Si è tenuta la scorsa domenica, 8 ottobre, una toccante celebrazione per ricordare i sommergibilisti caduti in mare nel 1943 a bordo del Malachite. Tra questi c’era Dino Buglioni, sottocapo elettricista originario di Castel Santa Maria.

È proprio nel piccolo e meraviglioso borgo, frazione di Castelraimondo, che l’amministrazione comunale cittadina, l’Associazione Nazionale Marinai d’Italia di Porto Potenza Picena e il vicesindaco di Potenza Picena Giulio Casciotti, hanno voluto celebrare il ricordo dei sommergibilisti caduti e nello specifico la figura di Buglioni, “un montanaro con la passione per il mare” che ha difeso a costo della vita la sua patria. Appena sedicenne, Buglioni si arruolò nella Regia Marina Militare in qualità di allievo elettricista. Superato il corso di base, fu inviato a bordo di un’unita di superficie dove ottenne la qualifica di sottocapo, finché con l’entrata in guerra dell’Italia nel 1940 viene imbarcato a bordo del sommergibile Malachite.

Nel corso del conflitto il Malachite partecipò a numerose e diversificate missioni nel Mar Mediterraneo, consistenti nel trasporto di truppe e materiali bellici, nel pattugliamento nonché in azioni offensive, fino al giorno del suo affondamento.

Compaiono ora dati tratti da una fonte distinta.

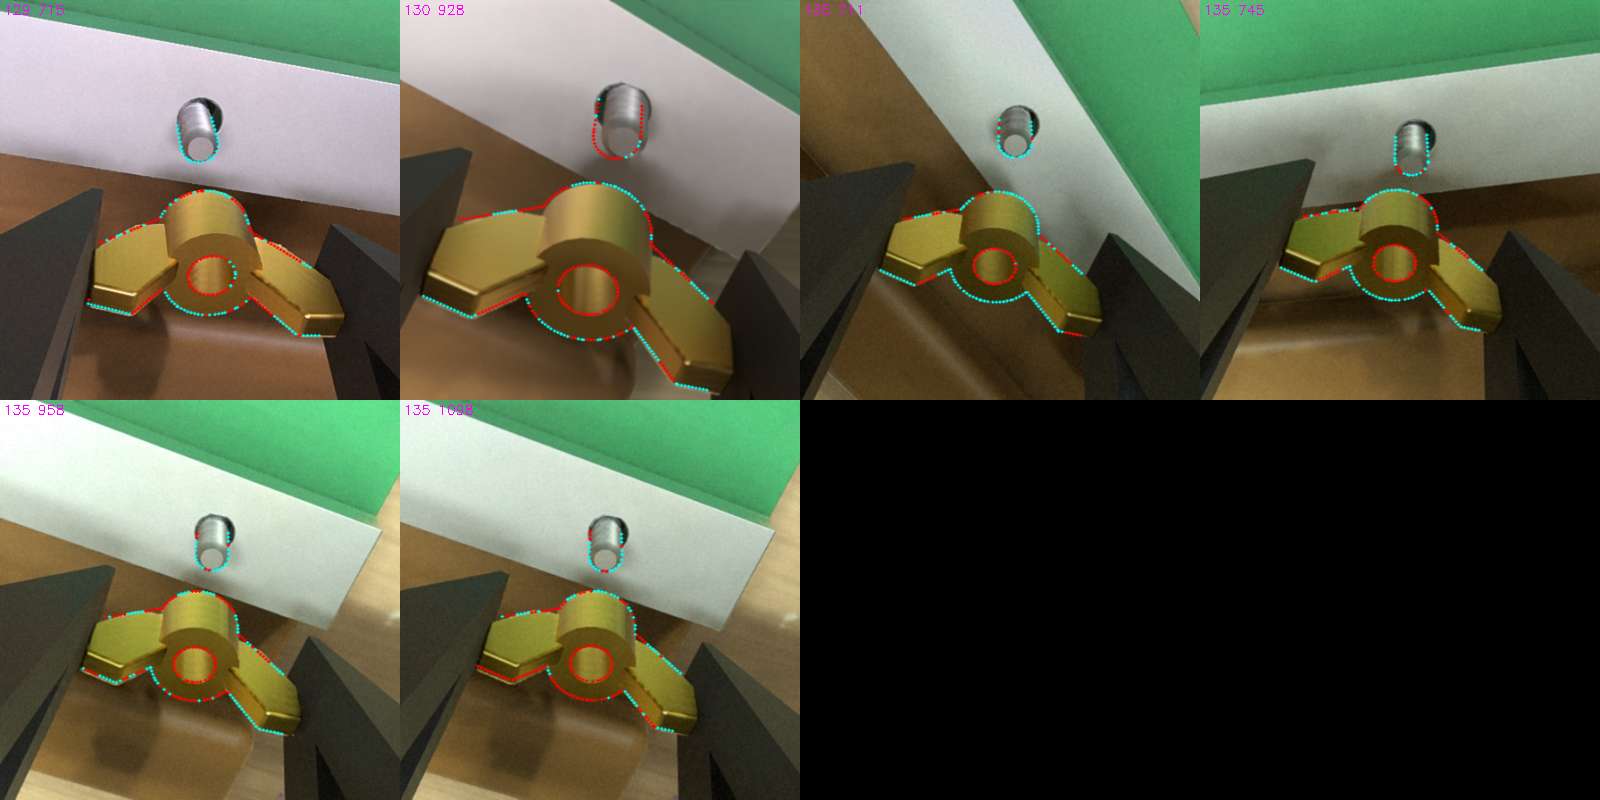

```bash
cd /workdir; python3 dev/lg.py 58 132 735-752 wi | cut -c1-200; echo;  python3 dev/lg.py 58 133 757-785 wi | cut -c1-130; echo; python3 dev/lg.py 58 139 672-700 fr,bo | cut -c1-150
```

Nel febbraio del 1943, di ritorno da una missione in Algeria dove si era recato per sbarcare un gruppo di incursori, il Malachite, che si trovava in prossimità delle coste meridionali della Sardegna in procinto di attraccare presso il porto di Cagliari, fu intercettato da un sommergibile nemico, l’olandese Dolphin per la precisione, che con un siluro riuscì a centrarlo nella zona poppiera e nel giro di un minuto colò a picco. Dei quarantotto membri dell’equipaggio soltanto in tredici riuscirono a mettersi in salvo e tra questi non vi era Dino Buglioni che con il Malachite si inabissò nelle profondità marine senza più fare ritorno nella sua amata Castel Santa Maria, dove oggi una lapide ne ricorda il supremo sacrificio. È proprio lì che domenica, alla presenza dei suoi familiari, è stata deposta una corona d’alloro e letta la preghiera del marinaio.

Per l’amministrazione comunale di Castelraimondo erano presenti il sindaco Patrizio Leonelli, il vicesindaco Roberto Pupilli, l’assessore Elisabetta Torregiani, il presidente del Consiglio Comunale Luigi Bonifazi e il consigliere Renzo Marinelli.